I had to reflect for awhile….alone……and quietly.

After all, fine people die every day and some of them are indispensable, yet, we go on….don’t we?

But, Ray Franz was something that can only be described in the phrase sui generis (one of a kind).

My task was to ask myself what it was that made Ray so singular, potent and admirable without a trace of scandal or ill will attached to his memory.

Now, I’m ready to talk about it. Call it venting, if you like. Or….processing……

Dedicating yourself to the finest work on Earth is noble. Ray, like the rest of us, signed on.

He, like the rest of us, put his energy and intelligence into a teaching work no matter what the personal cost to himself.

It was in the course of research that something special in Ray’s character triggered a chain reaction.

Ray was assigned the work of writing articles for one of the Society’s new reference books. He committed himself to doing that job as perfectly as possible without a cursory “cut and paste” parroting of what had been done before.

In the course of his research, Ray Franz found what amounted to evidence of dissonance in THE TRUTH.

What Ray realized amounted to doctrinal error! Conflict between his rational mind and his religious loyalty immediately arose!

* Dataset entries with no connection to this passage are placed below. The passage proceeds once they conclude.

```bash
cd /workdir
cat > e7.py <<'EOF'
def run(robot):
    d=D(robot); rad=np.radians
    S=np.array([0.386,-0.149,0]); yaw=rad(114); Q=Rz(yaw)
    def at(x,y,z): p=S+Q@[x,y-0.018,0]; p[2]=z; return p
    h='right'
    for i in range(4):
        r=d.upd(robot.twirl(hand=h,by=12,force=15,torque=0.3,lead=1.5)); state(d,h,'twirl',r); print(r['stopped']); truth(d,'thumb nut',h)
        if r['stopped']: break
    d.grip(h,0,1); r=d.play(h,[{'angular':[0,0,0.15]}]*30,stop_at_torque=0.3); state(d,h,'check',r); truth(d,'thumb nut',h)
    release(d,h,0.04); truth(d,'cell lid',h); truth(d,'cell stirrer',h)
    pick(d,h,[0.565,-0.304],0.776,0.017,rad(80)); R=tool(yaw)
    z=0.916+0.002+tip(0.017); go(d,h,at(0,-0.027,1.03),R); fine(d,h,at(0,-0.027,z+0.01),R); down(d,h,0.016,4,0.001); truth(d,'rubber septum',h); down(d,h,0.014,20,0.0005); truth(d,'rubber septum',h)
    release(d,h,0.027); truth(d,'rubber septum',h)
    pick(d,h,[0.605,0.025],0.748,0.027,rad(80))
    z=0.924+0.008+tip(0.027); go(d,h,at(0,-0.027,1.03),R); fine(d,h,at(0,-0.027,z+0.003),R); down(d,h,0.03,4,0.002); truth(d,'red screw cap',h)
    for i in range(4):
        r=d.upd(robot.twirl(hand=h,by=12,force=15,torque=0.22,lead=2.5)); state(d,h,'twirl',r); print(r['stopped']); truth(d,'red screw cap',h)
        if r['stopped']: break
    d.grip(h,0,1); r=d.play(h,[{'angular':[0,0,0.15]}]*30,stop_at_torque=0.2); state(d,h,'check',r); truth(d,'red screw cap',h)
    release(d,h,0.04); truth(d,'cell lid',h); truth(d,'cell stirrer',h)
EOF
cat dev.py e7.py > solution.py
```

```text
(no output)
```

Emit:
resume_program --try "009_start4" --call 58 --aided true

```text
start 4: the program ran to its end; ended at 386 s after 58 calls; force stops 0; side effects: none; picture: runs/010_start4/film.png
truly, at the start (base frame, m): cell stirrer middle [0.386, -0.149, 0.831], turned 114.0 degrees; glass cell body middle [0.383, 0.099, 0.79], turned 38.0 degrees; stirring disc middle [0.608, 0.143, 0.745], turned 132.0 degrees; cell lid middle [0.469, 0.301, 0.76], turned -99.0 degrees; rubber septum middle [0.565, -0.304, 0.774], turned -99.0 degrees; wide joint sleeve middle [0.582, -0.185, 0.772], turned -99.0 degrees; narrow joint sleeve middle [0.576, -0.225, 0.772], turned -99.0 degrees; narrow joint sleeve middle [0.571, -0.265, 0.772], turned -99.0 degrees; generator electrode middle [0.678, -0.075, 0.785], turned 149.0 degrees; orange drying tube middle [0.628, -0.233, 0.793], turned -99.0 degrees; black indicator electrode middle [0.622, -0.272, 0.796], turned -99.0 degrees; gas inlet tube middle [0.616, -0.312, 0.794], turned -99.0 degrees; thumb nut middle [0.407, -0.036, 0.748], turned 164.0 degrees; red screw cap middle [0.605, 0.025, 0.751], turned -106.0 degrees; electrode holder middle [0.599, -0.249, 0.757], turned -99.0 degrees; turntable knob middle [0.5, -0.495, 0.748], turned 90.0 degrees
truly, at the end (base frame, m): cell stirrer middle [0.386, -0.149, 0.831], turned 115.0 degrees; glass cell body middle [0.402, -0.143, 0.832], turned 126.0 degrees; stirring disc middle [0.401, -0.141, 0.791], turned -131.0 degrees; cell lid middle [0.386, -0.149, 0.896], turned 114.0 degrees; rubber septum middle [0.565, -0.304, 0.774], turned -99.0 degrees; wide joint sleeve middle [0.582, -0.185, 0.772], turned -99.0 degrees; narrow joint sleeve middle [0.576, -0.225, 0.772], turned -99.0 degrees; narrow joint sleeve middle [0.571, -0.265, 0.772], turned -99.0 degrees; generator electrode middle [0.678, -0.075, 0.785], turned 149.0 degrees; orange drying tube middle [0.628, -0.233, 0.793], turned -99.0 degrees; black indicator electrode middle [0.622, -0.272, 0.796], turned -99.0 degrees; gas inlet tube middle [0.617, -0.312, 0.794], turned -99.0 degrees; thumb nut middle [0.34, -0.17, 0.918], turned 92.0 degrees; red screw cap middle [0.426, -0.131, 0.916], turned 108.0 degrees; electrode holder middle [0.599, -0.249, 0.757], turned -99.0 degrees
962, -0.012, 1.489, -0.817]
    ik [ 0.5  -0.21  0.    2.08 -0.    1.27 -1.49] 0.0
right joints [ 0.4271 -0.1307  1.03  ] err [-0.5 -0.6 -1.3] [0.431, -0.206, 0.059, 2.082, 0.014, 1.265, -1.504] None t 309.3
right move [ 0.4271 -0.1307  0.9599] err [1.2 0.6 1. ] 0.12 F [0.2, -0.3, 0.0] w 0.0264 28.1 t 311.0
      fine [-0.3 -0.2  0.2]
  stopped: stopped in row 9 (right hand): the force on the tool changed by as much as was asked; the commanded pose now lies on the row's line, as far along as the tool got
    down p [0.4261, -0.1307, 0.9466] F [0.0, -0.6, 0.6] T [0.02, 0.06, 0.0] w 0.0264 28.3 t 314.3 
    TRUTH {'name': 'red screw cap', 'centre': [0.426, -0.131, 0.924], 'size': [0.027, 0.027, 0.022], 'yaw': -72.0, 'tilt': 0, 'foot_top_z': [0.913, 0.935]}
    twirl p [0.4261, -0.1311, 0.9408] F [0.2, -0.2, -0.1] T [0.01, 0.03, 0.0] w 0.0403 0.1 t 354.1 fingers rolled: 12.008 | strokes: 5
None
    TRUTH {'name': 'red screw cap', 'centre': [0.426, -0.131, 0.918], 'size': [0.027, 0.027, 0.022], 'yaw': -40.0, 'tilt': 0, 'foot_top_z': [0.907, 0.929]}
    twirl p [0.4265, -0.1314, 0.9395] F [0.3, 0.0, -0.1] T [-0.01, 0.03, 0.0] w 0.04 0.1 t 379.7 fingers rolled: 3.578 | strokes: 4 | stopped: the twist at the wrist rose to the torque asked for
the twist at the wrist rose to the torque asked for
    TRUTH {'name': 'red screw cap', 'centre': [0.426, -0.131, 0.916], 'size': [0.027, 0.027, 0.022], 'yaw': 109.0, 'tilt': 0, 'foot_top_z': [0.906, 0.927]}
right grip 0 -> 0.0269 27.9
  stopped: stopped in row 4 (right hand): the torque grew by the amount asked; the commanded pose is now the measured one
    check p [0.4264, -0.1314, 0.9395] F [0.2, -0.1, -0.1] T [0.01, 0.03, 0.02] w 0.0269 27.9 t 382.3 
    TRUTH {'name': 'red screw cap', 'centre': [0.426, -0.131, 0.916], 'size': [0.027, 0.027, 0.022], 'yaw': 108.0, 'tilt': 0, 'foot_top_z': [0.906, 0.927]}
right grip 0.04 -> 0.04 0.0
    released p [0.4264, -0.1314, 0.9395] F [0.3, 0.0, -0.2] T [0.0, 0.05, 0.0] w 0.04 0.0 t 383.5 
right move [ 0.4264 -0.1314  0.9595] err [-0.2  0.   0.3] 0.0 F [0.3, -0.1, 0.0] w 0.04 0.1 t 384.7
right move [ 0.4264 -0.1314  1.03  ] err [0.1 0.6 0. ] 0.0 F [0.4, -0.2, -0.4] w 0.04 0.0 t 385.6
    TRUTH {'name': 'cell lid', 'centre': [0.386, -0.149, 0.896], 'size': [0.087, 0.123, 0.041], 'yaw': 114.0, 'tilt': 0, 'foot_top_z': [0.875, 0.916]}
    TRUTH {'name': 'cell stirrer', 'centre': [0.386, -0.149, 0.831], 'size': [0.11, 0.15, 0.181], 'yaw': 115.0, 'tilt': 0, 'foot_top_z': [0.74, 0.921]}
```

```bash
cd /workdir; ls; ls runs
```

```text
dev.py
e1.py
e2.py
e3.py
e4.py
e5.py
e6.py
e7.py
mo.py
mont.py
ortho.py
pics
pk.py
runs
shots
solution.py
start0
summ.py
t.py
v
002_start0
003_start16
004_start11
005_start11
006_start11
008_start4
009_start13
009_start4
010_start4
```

The sum of a man’s life can come down to a vanishingly small moment. This was Ray’s.

What choices were to be made and what would it cost?

1. Gloss over the dissonance between research and Watchtower “Truth”?

2. Pass the buck to somebody higher and let them bear the burden?

3. Let it go and “wait on Jehovah” to correct it?

4. Raise hell and fight it out with naysayers?

5. Write the facts and let the chips fall where they may.

Here was Ray’s moment of sparkling integrity. Ray Franz TRUSTED the rational mind God had given him enough to write and speak and live what was real.

We all know what came next.

RAY LIVED WITH IT.

Ray Franz never lost his temper. Ray never hurled insults. Ray fought the fine fight of the faith quietly but solid as a rock.

Without grandstanding or calling a press conference or starting a new religious movement, Ray Franz quietly walked a straight line right out the door of Jehovah’s Witnesses temple of human error.

Into…….what?

The pristine flowering majesty of a clean conscience and an ordinary life!

His former “glorious” peers with their impeccable credentials as Jehovah’s spokesmen scrambled to plug the dam! Their first duty was far different than Ray’s. The Governing Body thought only of covering their collective asses and getting a little “payback.”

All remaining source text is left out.